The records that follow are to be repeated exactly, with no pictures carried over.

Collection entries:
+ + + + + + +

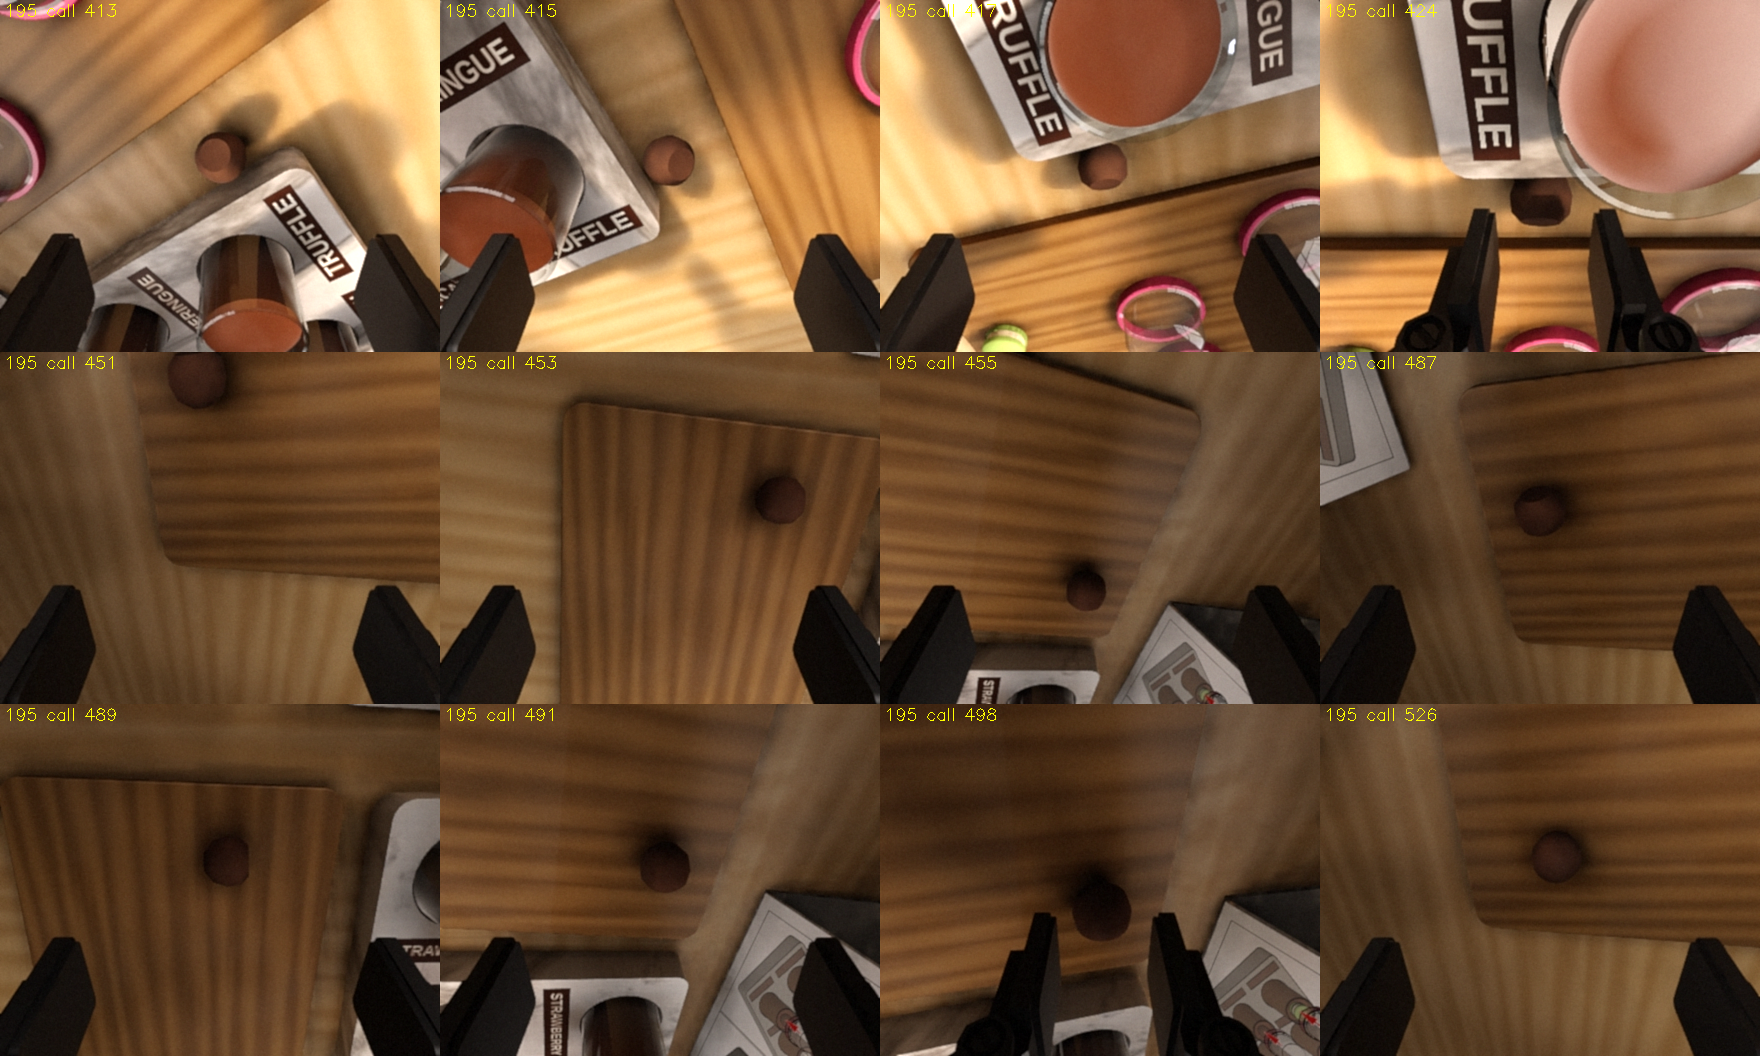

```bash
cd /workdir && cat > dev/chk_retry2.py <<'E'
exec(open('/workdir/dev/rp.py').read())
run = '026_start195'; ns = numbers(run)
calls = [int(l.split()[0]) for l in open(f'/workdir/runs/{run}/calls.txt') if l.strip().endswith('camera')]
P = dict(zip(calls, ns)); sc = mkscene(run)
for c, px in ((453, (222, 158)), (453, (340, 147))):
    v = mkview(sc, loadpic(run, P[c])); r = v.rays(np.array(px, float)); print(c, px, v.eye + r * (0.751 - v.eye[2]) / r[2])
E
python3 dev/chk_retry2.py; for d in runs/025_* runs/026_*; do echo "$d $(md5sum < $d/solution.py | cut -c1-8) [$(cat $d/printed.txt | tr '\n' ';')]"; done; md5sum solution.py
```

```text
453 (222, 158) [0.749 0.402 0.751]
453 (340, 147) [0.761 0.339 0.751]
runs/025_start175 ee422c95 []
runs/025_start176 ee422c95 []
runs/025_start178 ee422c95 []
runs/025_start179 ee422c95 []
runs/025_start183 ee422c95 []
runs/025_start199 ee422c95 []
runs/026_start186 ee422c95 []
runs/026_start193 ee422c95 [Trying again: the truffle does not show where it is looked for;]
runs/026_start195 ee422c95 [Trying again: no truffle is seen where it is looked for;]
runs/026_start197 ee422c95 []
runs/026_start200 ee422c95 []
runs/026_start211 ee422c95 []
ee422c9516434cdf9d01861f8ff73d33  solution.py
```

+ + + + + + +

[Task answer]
```bash
cd /workdir && cat > dev/chk_retry2.py <<'E'
exec(open('/workdir/dev/rp.py').read())
run = '026_start195'; ns = numbers(run)
calls = [int(l.split()[0]) for l in open(f'/workdir/runs/{run}/calls.txt') if l.strip().endswith('camera')]
P = dict(zip(calls, ns)); sc = mkscene(run)
for c, px in ((453, (222, 158)), (453, (340, 147))):
    v = mkview(sc, loadpic(run, P[c])); r = v.rays(np.array(px, float)); print(c, px, v.eye + r * (0.751 - v.eye[2]) / r[2])
E
python3 dev/chk_retry2.py; for d in runs/025_* runs/026_*; do echo "$d $(md5sum < $d/solution.py | cut -c1-8) [$(cat $d/printed.txt | tr '\n' ';')]"; done; md5sum solution.py
```

```text
453 (222, 158) [0.749 0.402 0.751]
453 (340, 147) [0.761 0.339 0.751]
runs/025_start175 ee422c95 []
runs/025_start176 ee422c95 []
runs/025_start178 ee422c95 []
runs/025_start179 ee422c95 []
runs/025_start183 ee422c95 []
runs/025_start199 ee422c95 []
runs/026_start186 ee422c95 []
runs/026_start193 ee422c95 [Trying again: the truffle does not show where it is looked for;]
runs/026_start195 ee422c95 [Trying again: no truffle is seen where it is looked for;]
runs/026_start197 ee422c95 []
runs/026_start200 ee422c95 []
runs/026_start211 ee422c95 []
ee422c9516434cdf9d01861f8ff73d33  solution.py
```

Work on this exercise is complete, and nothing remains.